Como era de esperar, el artículo ha provocado considerable revuelo. En España son muchas las mujeres que han optado por ser madres al margen de la vida de pareja, y no son pocas las parejas homosexuales que, amparándose en la ley y con la ayuda de mujeres que han aceptado ser gestantes subrogadas, tienen hijos. He recibido algunas quejas de asociaciones o personas que muestran total disconformidad con la posición de Savater. He decidido recoger algunas de ellas en este blog.

Uno de los mensajes lo firma Carolina de Dobrzynski Kearney, miembro de la Junta Directiva de la denominada Asociación Madres Solteras por Elección (MSPE), y, entre otras cosas, señala:

 “Entendemos que su argumento [de Savater] es válido única y exclusivamente desde la biología. Sólo desde la biología las familias están compuestas por un padre, una madre y su(s) cría(s).
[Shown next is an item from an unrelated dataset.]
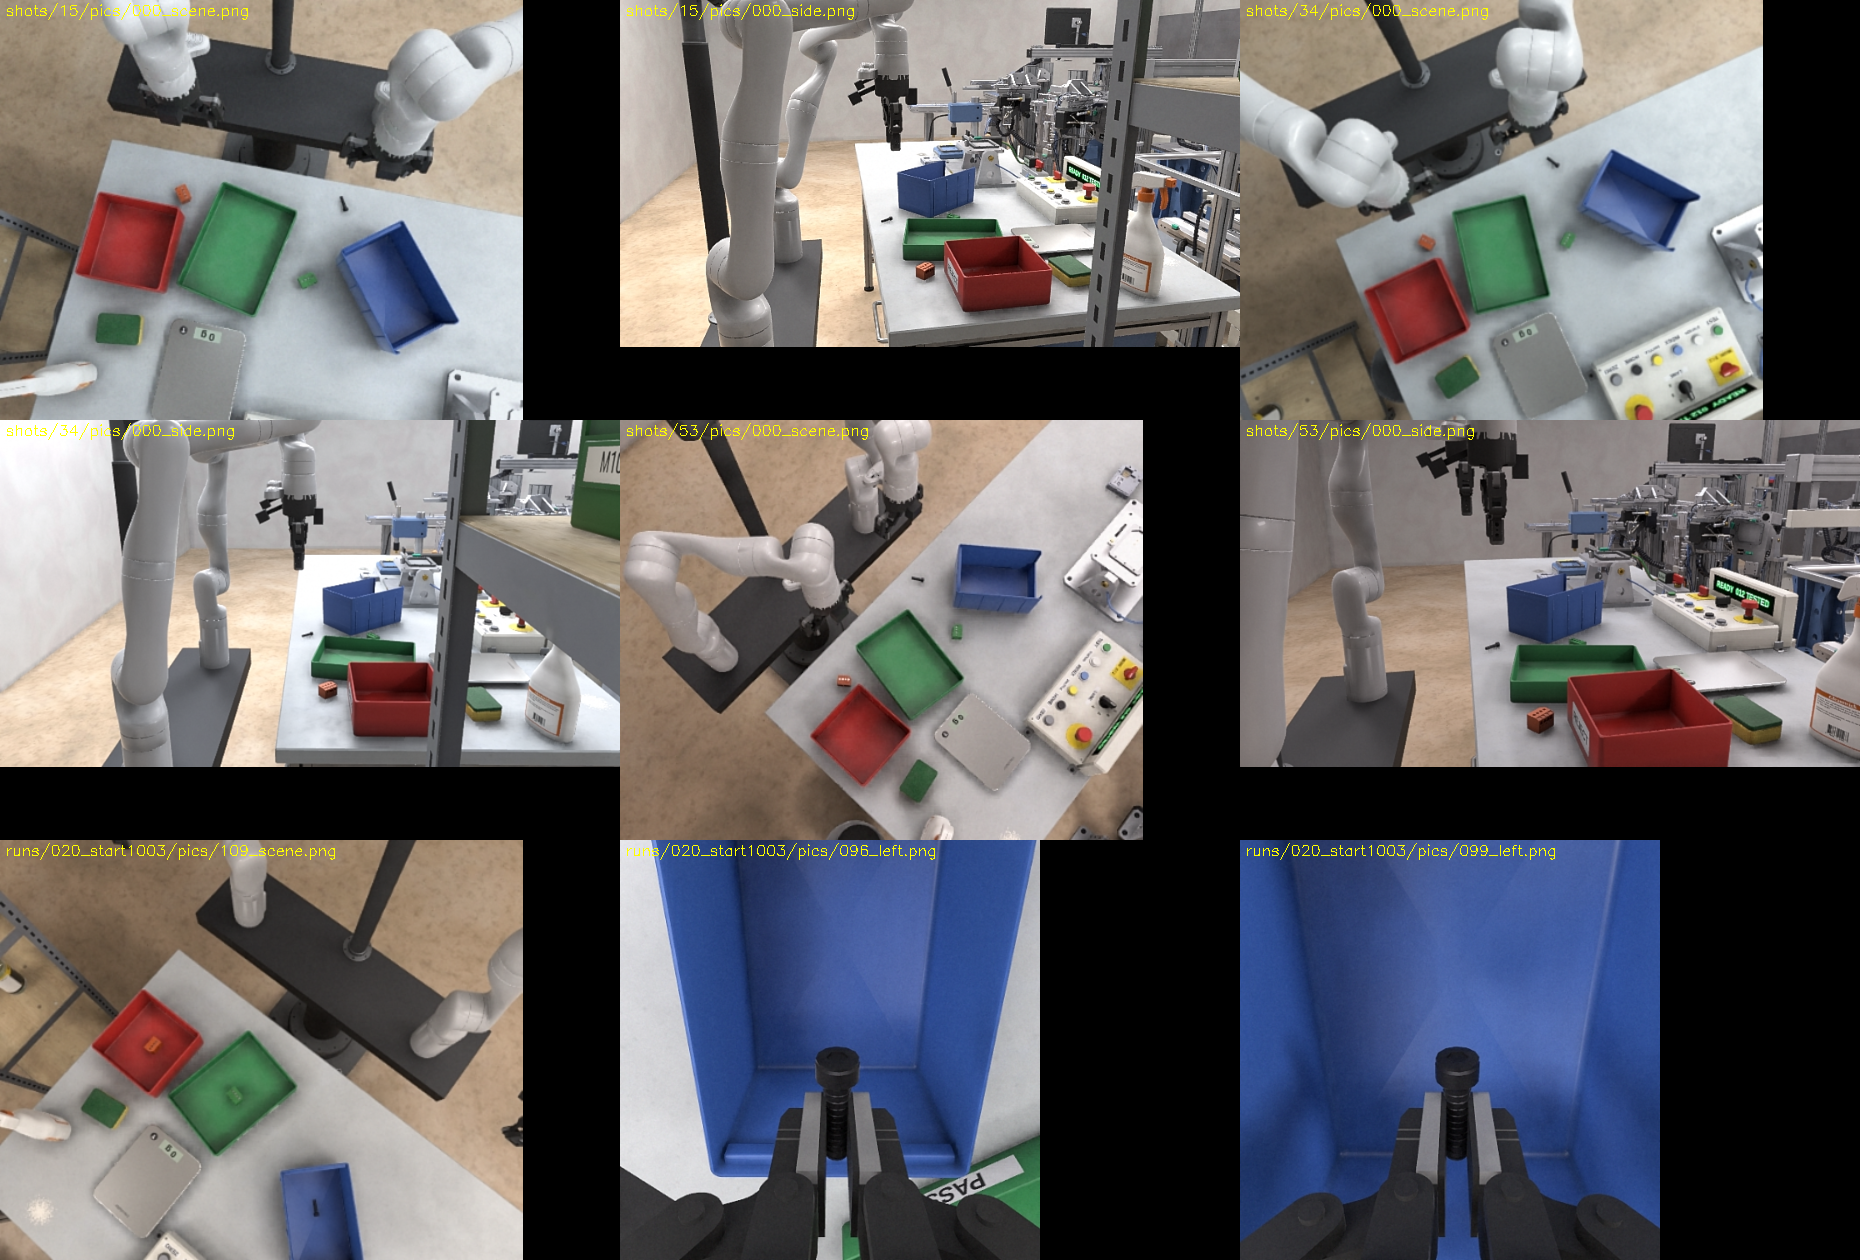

La realidad familiar es mucho más rica y diversa, hay niños criados por madre y padre, niños criados solo por su madre, niños criados por abuelos, otros que lo hacen criados por tíos o hermanos mayores. Niños criados por dos madres o dos padres, niños criados por la madre y las tías; en fin, una multitud de posibilidades, que aparecen cuando salimos de la estrecha senda de la biología y hablamos de la familia desde el punto de vista social”. 

       “Las madres solteras por elección, lo que hacen es dignificar y dotar de derechos unos modelos familiares que han existido siempre, aunque hayan estado ocultos o marginados. En todas las culturas y épocas, un porcentaje importante de las mujeres han criado solas a sus hijos; pero han sido estigmatizadas, avergonzadas, a veces encarceladas, excomulgadas, menospreciadas, sus hijos han crecido bajo el estigma del pecado y, en muchos casos, han carecido de derechos por la mera razón de haber crecido sin padre (muchas veces, porque el padre ha decidido no ejercer como tal). Las madres solteras por elección representan la superación de la vergüenza, el estigma y la falta de derechos”. 

La carta concluye así:

    “Vivimos en una sociedad en la cual coexisten muchos tipos de parentalidad distintas y todos podemos tener opiniones personales sobre ellas. Algunos pueden pensar que los padres jóvenes son incompetentes, o que los padres mayores corren el riesgo de dejar huérfanos a sus hijos demasiado jóvenes; que es un error que los niños crezcan sin hermanos o que no conozcan a sus abuelos. Las familias religiosas pueden pensar que los ateos no deben criar hijos, y los agnósticos, lo mismo de los fanáticos religiosos; algunos creen que para los niños es mejor que sus madres no trabajen y otros que sus padres (varones) asuman el 50% de su cuidado. Si nos atenemos a las opiniones particulares de cada uno respecto a distintos tipos de familia, ¿nadie debería tener y criar hijos?”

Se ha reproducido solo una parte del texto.